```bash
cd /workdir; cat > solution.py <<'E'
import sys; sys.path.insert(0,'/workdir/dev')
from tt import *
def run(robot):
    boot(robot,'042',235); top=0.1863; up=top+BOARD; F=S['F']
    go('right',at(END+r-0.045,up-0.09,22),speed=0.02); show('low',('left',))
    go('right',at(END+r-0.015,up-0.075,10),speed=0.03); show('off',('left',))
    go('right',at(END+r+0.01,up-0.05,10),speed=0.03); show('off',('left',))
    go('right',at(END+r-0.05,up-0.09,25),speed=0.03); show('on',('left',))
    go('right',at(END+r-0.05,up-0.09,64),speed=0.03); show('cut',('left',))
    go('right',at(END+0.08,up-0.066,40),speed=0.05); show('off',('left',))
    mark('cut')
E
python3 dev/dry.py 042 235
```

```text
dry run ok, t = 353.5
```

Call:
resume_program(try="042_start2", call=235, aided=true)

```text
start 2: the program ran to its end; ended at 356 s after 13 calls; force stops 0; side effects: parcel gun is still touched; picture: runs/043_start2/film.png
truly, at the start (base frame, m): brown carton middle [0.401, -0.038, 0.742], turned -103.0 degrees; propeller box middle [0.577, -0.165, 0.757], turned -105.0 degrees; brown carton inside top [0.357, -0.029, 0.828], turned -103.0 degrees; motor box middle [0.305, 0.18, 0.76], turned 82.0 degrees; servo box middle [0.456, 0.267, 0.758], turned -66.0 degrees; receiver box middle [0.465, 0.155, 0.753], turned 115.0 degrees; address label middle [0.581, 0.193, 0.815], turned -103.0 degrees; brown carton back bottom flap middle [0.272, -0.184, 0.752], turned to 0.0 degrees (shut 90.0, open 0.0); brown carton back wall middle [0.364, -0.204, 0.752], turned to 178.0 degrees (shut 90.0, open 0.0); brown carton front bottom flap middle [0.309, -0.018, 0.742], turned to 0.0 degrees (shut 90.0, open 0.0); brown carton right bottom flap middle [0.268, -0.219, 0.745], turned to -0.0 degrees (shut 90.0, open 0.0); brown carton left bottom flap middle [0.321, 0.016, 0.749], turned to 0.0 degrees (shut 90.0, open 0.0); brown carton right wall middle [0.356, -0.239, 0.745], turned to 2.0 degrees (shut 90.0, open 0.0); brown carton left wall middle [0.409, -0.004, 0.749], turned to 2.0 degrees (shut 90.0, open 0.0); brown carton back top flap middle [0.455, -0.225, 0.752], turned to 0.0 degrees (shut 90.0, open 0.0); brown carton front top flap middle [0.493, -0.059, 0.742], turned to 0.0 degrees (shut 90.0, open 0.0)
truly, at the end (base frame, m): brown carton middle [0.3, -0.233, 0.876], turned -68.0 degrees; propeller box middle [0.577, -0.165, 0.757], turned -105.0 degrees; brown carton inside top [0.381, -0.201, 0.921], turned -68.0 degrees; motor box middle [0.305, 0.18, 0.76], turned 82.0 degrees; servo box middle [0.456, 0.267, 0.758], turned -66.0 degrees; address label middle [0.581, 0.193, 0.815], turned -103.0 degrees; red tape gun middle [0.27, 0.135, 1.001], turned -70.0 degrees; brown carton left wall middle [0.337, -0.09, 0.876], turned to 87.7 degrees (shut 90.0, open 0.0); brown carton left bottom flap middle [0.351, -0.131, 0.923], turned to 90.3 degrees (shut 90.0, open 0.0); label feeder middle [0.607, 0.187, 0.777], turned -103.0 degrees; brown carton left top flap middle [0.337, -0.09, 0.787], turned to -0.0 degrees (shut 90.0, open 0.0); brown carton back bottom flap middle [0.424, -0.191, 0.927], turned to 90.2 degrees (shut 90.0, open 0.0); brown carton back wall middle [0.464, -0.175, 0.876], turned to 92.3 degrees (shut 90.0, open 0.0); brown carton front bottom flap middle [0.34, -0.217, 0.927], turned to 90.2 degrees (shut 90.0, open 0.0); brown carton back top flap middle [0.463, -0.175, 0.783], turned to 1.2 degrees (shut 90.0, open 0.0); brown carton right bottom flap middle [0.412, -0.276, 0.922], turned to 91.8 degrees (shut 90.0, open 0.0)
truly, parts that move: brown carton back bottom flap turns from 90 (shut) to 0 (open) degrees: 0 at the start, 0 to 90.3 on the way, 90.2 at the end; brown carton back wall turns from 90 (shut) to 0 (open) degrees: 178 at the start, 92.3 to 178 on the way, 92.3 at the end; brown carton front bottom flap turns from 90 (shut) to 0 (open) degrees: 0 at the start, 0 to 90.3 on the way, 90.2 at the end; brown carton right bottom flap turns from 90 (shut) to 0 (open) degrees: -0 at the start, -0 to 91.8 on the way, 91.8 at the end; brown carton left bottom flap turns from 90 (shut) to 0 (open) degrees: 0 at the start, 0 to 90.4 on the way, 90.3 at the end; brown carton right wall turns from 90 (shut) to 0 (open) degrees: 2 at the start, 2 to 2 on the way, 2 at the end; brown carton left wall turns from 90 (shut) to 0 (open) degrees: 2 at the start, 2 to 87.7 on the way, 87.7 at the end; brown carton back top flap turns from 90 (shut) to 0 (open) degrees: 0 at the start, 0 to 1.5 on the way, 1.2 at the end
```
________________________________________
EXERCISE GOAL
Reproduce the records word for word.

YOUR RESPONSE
```bash
cd /workdir; cat > solution.py <<'E'
import sys; sys.path.insert(0,'/workdir/dev')
from tt import *
def run(robot):
    boot(robot,'042',235); top=0.1863; up=top+BOARD; F=S['F']
    go('right',at(END+r-0.045,up-0.09,22),speed=0.02); show('low',('left',))
    go('right',at(END+r-0.015,up-0.075,10),speed=0.03); show('off',('left',))
    go('right',at(END+r+0.01,up-0.05,10),speed=0.03); show('off',('left',))
    go('right',at(END+r-0.05,up-0.09,25),speed=0.03); show('on',('left',))
    go('right',at(END+r-0.05,up-0.09,64),speed=0.03); show('cut',('left',))
    go('right',at(END+0.08,up-0.066,40),speed=0.05); show('off',('left',))
    mark('cut')
E
python3 dev/dry.py 042 235
```

```text
dry run ok, t = 353.5
```

Call:
resume_program(try="042_start2", call=235, aided=true)

```text
start 2: the program ran to its end; ended at 356 s after 13 calls; force stops 0; side effects: parcel gun is still touched; picture: runs/043_start2/film.png
truly, at the start (base frame, m): brown carton middle [0.401, -0.038, 0.742], turned -103.0 degrees; propeller box middle [0.577, -0.165, 0.757], turned -105.0 degrees; brown carton inside top [0.357, -0.029, 0.828], turned -103.0 degrees; motor box middle [0.305, 0.18, 0.76], turned 82.0 degrees; servo box middle [0.456, 0.267, 0.758], turned -66.0 degrees; receiver box middle [0.465, 0.155, 0.753], turned 115.0 degrees; address label middle [0.581, 0.193, 0.815], turned -103.0 degrees; brown carton back bottom flap middle [0.272, -0.184, 0.752], turned to 0.0 degrees (shut 90.0, open 0.0); brown carton back wall middle [0.364, -0.204, 0.752], turned to 178.0 degrees (shut 90.0, open 0.0); brown carton front bottom flap middle [0.309, -0.018, 0.742], turned to 0.0 degrees (shut 90.0, open 0.0); brown carton right bottom flap middle [0.268, -0.219, 0.745], turned to -0.0 degrees (shut 90.0, open 0.0); brown carton left bottom flap middle [0.321, 0.016, 0.749], turned to 0.0 degrees (shut 90.0, open 0.0); brown carton right wall middle [0.356, -0.239, 0.745], turned to 2.0 degrees (shut 90.0, open 0.0); brown carton left wall middle [0.409, -0.004, 0.749], turned to 2.0 degrees (shut 90.0, open 0.0); brown carton back top flap middle [0.455, -0.225, 0.752], turned to 0.0 degrees (shut 90.0, open 0.0); brown carton front top flap middle [0.493, -0.059, 0.742], turned to 0.0 degrees (shut 90.0, open 0.0)
truly, at the end (base frame, m): brown carton middle [0.3, -0.233, 0.876], turned -68.0 degrees; propeller box middle [0.577, -0.165, 0.757], turned -105.0 degrees; brown carton inside top [0.381, -0.201, 0.921], turned -68.0 degrees; motor box middle [0.305, 0.18, 0.76], turned 82.0 degrees; servo box middle [0.456, 0.267, 0.758], turned -66.0 degrees; address label middle [0.581, 0.193, 0.815], turned -103.0 degrees; red tape gun middle [0.27, 0.135, 1.001], turned -70.0 degrees; brown carton left wall middle [0.337, -0.09, 0.876], turned to 87.7 degrees (shut 90.0, open 0.0); brown carton left bottom flap middle [0.351, -0.131, 0.923], turned to 90.3 degrees (shut 90.0, open 0.0); label feeder middle [0.607, 0.187, 0.777], turned -103.0 degrees; brown carton left top flap middle [0.337, -0.09, 0.787], turned to -0.0 degrees (shut 90.0, open 0.0); brown carton back bottom flap middle [0.424, -0.191, 0.927], turned to 90.2 degrees (shut 90.0, open 0.0); brown carton back wall middle [0.464, -0.175, 0.876], turned to 92.3 degrees (shut 90.0, open 0.0); brown carton front bottom flap middle [0.34, -0.217, 0.927], turned to 90.2 degrees (shut 90.0, open 0.0); brown carton back top flap middle [0.463, -0.175, 0.783], turned to 1.2 degrees (shut 90.0, open 0.0); brown carton right bottom flap middle [0.412, -0.276, 0.922], turned to 91.8 degrees (shut 90.0, open 0.0)
truly, parts that move: brown carton back bottom flap turns from 90 (shut) to 0 (open) degrees: 0 at the start, 0 to 90.3 on the way, 90.2 at the end; brown carton back wall turns from 90 (shut) to 0 (open) degrees: 178 at the start, 92.3 to 178 on the way, 92.3 at the end; brown carton front bottom flap turns from 90 (shut) to 0 (open) degrees: 0 at the start, 0 to 90.3 on the way, 90.2 at the end; brown carton right bottom flap turns from 90 (shut) to 0 (open) degrees: -0 at the start, -0 to 91.8 on the way, 91.8 at the end; brown carton left bottom flap turns from 90 (shut) to 0 (open) degrees: 0 at the start, 0 to 90.4 on the way, 90.3 at the end; brown carton right wall turns from 90 (shut) to 0 (open) degrees: 2 at the start, 2 to 2 on the way, 2 at the end; brown carton left wall turns from 90 (shut) to 0 (open) degrees: 2 at the start, 2 to 87.7 on the way, 87.7 at the end; brown carton back top flap turns from 90 (shut) to 0 (open) degrees: 0 at the start, 0 to 1.5 on the way, 1.2 at the end
```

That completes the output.